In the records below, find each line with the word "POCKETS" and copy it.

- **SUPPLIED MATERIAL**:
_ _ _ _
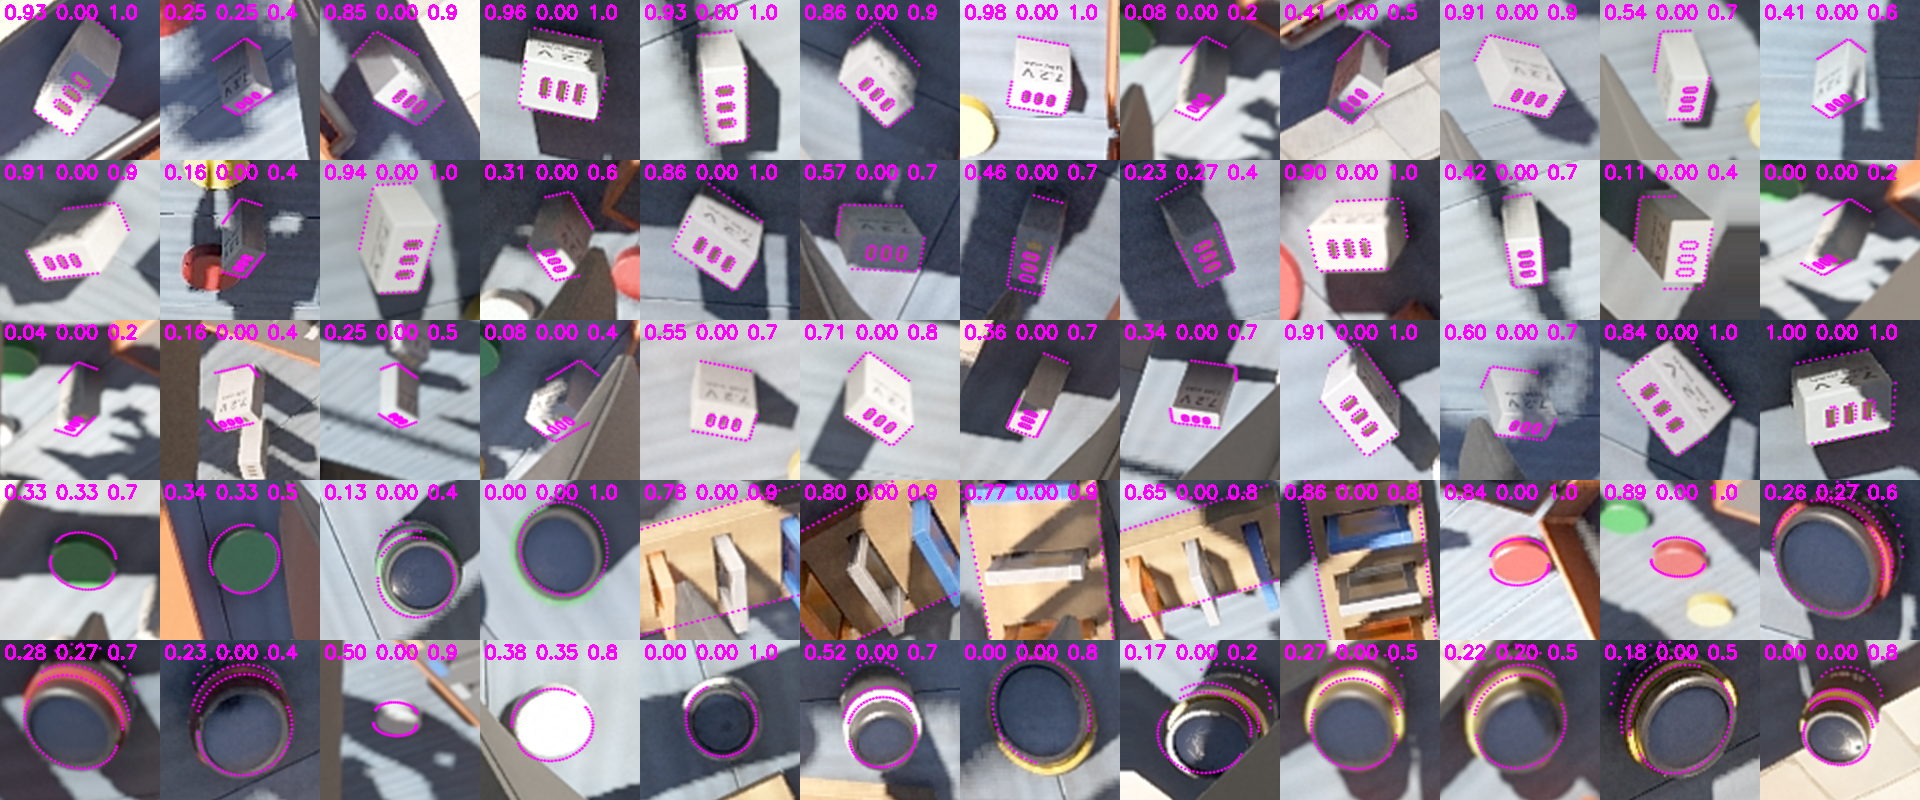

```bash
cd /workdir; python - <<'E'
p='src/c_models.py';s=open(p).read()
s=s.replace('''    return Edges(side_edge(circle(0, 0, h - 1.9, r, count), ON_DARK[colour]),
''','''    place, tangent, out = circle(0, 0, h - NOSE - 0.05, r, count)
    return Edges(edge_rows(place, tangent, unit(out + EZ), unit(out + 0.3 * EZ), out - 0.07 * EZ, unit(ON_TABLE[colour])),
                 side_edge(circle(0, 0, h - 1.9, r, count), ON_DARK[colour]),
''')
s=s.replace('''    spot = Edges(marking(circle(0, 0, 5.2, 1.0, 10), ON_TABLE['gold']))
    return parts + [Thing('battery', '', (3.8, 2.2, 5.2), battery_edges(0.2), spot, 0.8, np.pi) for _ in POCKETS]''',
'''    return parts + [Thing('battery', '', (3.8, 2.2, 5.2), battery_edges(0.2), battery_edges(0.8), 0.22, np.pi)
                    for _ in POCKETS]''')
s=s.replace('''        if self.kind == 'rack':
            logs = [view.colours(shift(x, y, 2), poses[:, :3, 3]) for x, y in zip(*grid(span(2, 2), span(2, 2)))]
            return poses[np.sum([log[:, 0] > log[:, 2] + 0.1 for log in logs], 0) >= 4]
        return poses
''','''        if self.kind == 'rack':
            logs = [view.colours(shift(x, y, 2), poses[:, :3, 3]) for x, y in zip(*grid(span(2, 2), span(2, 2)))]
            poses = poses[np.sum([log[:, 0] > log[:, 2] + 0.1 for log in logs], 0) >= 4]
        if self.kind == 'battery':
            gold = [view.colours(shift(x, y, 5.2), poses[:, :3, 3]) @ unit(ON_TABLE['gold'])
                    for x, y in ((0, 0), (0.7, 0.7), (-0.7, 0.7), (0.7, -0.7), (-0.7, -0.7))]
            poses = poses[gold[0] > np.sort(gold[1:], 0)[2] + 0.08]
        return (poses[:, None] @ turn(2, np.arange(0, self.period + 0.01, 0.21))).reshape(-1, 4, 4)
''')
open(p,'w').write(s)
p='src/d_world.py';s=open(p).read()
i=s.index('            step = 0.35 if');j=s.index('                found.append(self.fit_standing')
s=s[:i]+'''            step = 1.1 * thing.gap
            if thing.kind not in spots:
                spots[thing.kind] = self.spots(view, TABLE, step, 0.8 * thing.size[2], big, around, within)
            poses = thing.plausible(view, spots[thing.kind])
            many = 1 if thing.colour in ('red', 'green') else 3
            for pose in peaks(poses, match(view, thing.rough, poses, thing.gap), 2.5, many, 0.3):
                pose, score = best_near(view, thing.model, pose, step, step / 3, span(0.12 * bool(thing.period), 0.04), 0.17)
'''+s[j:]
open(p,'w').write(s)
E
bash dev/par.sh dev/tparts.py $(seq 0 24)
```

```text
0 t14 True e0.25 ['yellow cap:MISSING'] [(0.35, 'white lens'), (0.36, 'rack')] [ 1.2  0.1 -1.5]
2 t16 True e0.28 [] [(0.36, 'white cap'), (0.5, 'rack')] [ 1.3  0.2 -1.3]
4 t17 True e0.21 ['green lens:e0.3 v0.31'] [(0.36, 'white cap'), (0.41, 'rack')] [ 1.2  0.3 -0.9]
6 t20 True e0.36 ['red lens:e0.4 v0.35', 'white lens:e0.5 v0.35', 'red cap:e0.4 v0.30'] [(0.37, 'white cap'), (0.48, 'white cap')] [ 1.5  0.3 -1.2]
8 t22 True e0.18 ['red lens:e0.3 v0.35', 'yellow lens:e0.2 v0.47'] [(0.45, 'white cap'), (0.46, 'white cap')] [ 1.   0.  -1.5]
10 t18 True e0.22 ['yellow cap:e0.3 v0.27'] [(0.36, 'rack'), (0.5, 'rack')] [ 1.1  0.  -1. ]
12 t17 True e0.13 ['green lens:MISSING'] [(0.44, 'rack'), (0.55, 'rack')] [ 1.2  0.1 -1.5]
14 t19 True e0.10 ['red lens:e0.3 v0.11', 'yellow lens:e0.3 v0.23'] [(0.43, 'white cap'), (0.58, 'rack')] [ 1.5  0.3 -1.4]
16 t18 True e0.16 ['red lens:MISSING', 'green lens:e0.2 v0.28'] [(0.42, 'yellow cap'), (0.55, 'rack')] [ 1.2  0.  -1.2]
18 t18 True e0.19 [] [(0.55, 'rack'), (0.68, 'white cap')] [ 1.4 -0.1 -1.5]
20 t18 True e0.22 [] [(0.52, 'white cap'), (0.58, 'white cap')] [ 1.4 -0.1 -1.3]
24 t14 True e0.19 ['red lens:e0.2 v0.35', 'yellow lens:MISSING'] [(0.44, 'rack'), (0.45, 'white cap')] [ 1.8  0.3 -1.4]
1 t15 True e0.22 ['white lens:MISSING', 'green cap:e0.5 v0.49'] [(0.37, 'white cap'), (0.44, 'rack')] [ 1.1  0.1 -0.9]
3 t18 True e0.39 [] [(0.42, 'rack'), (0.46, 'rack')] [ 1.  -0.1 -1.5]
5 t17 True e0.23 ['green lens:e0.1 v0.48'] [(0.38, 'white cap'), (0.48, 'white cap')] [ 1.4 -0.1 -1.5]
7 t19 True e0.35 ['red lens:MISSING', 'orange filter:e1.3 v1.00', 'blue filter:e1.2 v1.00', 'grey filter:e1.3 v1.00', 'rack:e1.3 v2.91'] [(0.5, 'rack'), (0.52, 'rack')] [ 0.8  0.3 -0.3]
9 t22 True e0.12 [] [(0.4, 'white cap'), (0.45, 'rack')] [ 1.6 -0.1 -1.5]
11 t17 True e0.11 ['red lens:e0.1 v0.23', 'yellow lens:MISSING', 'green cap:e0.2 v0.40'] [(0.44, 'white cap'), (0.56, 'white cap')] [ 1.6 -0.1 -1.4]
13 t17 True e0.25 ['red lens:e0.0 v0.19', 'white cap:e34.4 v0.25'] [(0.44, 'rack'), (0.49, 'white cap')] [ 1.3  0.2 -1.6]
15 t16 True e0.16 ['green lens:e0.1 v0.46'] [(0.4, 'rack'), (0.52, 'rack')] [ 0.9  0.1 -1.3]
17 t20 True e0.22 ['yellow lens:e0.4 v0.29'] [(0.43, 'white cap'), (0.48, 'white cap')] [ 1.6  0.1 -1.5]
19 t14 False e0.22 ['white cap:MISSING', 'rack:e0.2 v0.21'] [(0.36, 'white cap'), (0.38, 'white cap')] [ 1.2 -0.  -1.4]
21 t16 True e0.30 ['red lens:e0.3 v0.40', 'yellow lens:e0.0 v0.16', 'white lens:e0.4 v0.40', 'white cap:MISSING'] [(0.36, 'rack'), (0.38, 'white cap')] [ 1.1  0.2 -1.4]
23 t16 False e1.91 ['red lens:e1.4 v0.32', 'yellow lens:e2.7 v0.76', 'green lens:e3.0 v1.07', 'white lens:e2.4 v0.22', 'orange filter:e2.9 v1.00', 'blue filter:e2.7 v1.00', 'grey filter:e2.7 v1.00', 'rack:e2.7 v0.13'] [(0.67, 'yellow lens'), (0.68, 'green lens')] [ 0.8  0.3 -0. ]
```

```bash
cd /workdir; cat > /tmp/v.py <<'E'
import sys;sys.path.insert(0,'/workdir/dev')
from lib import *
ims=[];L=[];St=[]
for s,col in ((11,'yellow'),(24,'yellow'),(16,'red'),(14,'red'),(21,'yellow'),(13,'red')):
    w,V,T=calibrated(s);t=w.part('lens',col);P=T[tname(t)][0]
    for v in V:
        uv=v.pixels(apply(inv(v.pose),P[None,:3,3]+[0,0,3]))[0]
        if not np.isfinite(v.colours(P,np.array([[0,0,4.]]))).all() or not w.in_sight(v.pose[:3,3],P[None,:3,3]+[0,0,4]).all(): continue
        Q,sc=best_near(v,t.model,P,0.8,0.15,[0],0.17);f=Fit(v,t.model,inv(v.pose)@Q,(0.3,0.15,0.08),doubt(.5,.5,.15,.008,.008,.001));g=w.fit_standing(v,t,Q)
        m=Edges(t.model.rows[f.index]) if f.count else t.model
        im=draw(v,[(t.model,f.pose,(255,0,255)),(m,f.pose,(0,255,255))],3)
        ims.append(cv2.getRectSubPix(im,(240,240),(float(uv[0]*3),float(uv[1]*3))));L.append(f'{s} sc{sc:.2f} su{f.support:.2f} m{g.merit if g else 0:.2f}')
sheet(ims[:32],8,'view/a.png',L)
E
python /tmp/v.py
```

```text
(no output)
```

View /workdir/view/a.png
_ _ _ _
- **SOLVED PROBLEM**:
    return parts + [Thing('battery', '', (3.8, 2.2, 5.2), battery_edges(0.2), spot, 0.8, np.pi) for _ in POCKETS]''',
                    for _ in POCKETS]''')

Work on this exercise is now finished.